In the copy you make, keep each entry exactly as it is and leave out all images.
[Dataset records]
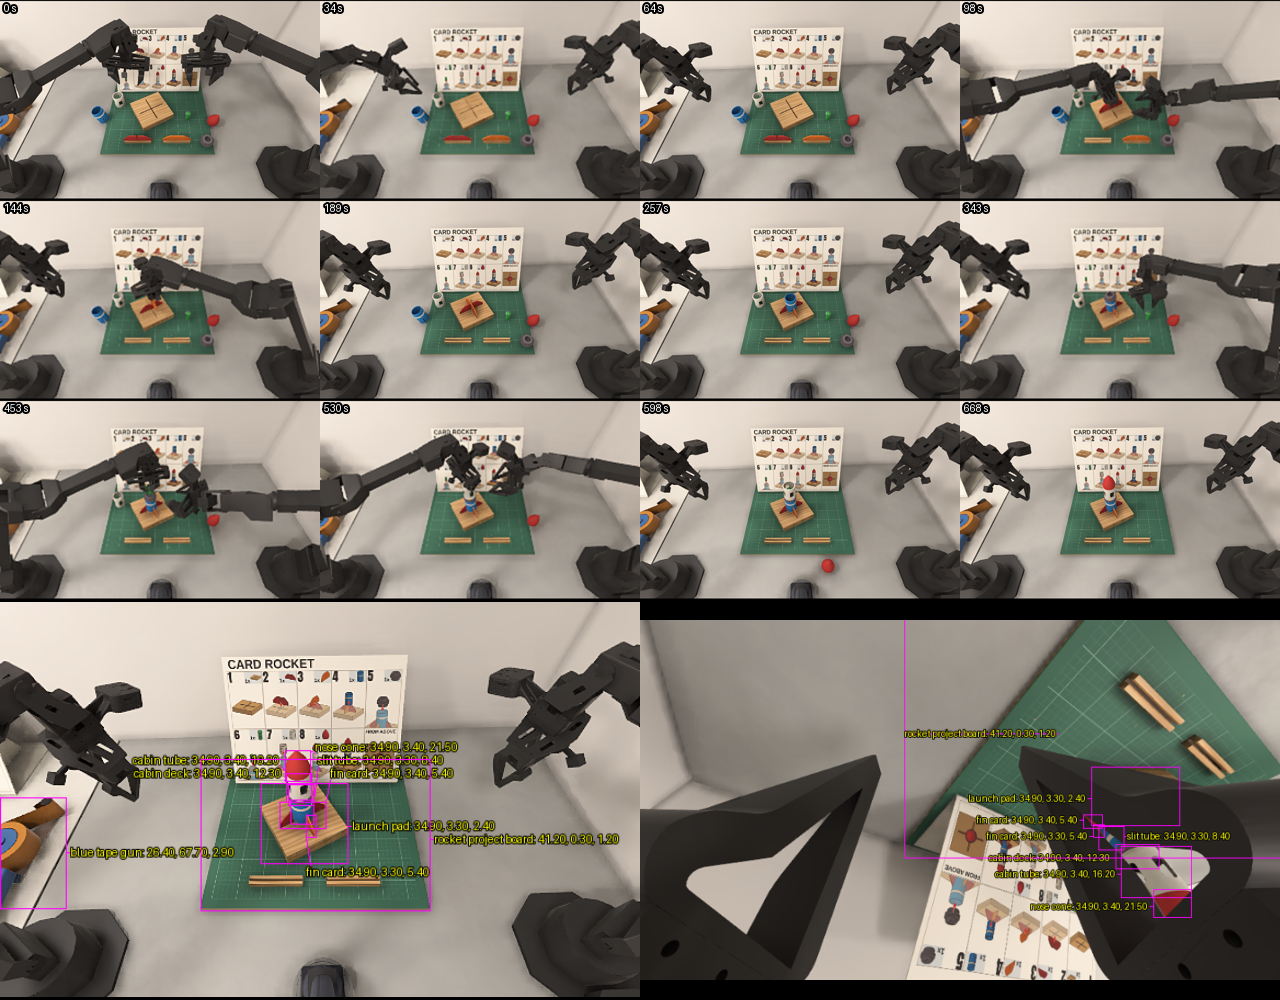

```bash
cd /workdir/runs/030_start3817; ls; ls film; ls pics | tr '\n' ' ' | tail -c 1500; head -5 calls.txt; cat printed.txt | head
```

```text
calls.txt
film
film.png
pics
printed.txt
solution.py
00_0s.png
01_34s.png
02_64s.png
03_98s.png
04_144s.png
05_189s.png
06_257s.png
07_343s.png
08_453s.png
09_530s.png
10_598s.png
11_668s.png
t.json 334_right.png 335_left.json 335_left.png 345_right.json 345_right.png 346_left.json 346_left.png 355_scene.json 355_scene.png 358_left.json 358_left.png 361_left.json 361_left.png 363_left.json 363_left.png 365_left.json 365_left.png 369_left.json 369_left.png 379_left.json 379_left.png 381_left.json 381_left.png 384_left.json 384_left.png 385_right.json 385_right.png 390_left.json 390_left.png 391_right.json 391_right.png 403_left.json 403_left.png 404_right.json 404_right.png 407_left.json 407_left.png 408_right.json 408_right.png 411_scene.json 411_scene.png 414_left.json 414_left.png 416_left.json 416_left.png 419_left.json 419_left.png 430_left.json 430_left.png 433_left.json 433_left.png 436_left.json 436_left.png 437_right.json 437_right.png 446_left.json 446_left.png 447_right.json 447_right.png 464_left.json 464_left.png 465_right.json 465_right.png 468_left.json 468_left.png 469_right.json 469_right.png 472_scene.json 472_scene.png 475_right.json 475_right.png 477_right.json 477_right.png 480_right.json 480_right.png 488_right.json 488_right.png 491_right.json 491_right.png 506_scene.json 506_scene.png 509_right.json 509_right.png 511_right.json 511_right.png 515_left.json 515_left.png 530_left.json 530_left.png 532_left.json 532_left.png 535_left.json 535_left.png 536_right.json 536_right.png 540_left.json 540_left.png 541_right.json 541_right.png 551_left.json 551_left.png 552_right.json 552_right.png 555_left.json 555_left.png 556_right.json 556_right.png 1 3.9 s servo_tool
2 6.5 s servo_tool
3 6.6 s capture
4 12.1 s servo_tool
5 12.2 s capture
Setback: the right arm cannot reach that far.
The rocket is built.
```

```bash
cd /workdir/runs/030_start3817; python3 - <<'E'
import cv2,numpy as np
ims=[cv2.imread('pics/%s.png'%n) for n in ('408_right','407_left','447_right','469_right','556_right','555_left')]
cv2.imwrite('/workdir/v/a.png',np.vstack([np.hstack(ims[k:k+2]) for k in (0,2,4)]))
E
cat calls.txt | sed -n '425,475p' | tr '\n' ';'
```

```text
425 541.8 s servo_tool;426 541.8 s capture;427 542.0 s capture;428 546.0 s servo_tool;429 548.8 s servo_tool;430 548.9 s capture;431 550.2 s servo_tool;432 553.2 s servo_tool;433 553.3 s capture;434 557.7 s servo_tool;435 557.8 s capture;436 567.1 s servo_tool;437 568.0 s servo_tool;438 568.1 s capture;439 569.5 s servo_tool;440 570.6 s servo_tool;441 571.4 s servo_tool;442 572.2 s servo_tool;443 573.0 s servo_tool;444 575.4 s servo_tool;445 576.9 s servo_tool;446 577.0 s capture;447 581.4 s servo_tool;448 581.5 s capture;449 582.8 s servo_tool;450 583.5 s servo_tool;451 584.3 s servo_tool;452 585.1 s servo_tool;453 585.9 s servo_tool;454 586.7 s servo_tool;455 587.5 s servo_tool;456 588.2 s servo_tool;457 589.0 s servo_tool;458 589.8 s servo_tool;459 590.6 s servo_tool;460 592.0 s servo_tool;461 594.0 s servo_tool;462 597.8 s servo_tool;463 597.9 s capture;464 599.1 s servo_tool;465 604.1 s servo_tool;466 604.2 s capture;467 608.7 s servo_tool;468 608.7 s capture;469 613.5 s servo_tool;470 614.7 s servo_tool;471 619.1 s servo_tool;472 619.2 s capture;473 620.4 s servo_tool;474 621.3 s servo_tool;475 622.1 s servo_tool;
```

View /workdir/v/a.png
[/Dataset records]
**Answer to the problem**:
```bash
cd /workdir/runs/030_start3817; ls; ls film; ls pics | tr '\n' ' ' | tail -c 1500; head -5 calls.txt; cat printed.txt | head
```

```text
calls.txt
film
film.png
pics
printed.txt
solution.py
00_0s.png
01_34s.png
02_64s.png
03_98s.png
04_144s.png
05_189s.png
06_257s.png
07_343s.png
08_453s.png
09_530s.png
10_598s.png
11_668s.png
t.json 334_right.png 335_left.json 335_left.png 345_right.json 345_right.png 346_left.json 346_left.png 355_scene.json 355_scene.png 358_left.json 358_left.png 361_left.json 361_left.png 363_left.json 363_left.png 365_left.json 365_left.png 369_left.json 369_left.png 379_left.json 379_left.png 381_left.json 381_left.png 384_left.json 384_left.png 385_right.json 385_right.png 390_left.json 390_left.png 391_right.json 391_right.png 403_left.json 403_left.png 404_right.json 404_right.png 407_left.json 407_left.png 408_right.json 408_right.png 411_scene.json 411_scene.png 414_left.json 414_left.png 416_left.json 416_left.png 419_left.json 419_left.png 430_left.json 430_left.png 433_left.json 433_left.png 436_left.json 436_left.png 437_right.json 437_right.png 446_left.json 446_left.png 447_right.json 447_right.png 464_left.json 464_left.png 465_right.json 465_right.png 468_left.json 468_left.png 469_right.json 469_right.png 472_scene.json 472_scene.png 475_right.json 475_right.png 477_right.json 477_right.png 480_right.json 480_right.png 488_right.json 488_right.png 491_right.json 491_right.png 506_scene.json 506_scene.png 509_right.json 509_right.png 511_right.json 511_right.png 515_left.json 515_left.png 530_left.json 530_left.png 532_left.json 532_left.png 535_left.json 535_left.png 536_right.json 536_right.png 540_left.json 540_left.png 541_right.json 541_right.png 551_left.json 551_left.png 552_right.json 552_right.png 555_left.json 555_left.png 556_right.json 556_right.png 1 3.9 s servo_tool
2 6.5 s servo_tool
3 6.6 s capture
4 12.1 s servo_tool
5 12.2 s capture
Setback: the right arm cannot reach that far.
The rocket is built.
```

```bash
cd /workdir/runs/030_start3817; python3 - <<'E'
import cv2,numpy as np
ims=[cv2.imread('pics/%s.png'%n) for n in ('408_right','407_left','447_right','469_right','556_right','555_left')]
cv2.imwrite('/workdir/v/a.png',np.vstack([np.hstack(ims[k:k+2]) for k in (0,2,4)]))
E
cat calls.txt | sed -n '425,475p' | tr '\n' ';'
```

```text
425 541.8 s servo_tool;426 541.8 s capture;427 542.0 s capture;428 546.0 s servo_tool;429 548.8 s servo_tool;430 548.9 s capture;431 550.2 s servo_tool;432 553.2 s servo_tool;433 553.3 s capture;434 557.7 s servo_tool;435 557.8 s capture;436 567.1 s servo_tool;437 568.0 s servo_tool;438 568.1 s capture;439 569.5 s servo_tool;440 570.6 s servo_tool;441 571.4 s servo_tool;442 572.2 s servo_tool;443 573.0 s servo_tool;444 575.4 s servo_tool;445 576.9 s servo_tool;446 577.0 s capture;447 581.4 s servo_tool;448 581.5 s capture;449 582.8 s servo_tool;450 583.5 s servo_tool;451 584.3 s servo_tool;452 585.1 s servo_tool;453 585.9 s servo_tool;454 586.7 s servo_tool;455 587.5 s servo_tool;456 588.2 s servo_tool;457 589.0 s servo_tool;458 589.8 s servo_tool;459 590.6 s servo_tool;460 592.0 s servo_tool;461 594.0 s servo_tool;462 597.8 s servo_tool;463 597.9 s capture;464 599.1 s servo_tool;465 604.1 s servo_tool;466 604.2 s capture;467 608.7 s servo_tool;468 608.7 s capture;469 613.5 s servo_tool;470 614.7 s servo_tool;471 619.1 s servo_tool;472 619.2 s capture;473 620.4 s servo_tool;474 621.3 s servo_tool;475 622.1 s servo_tool;
```

View /workdir/v/a.png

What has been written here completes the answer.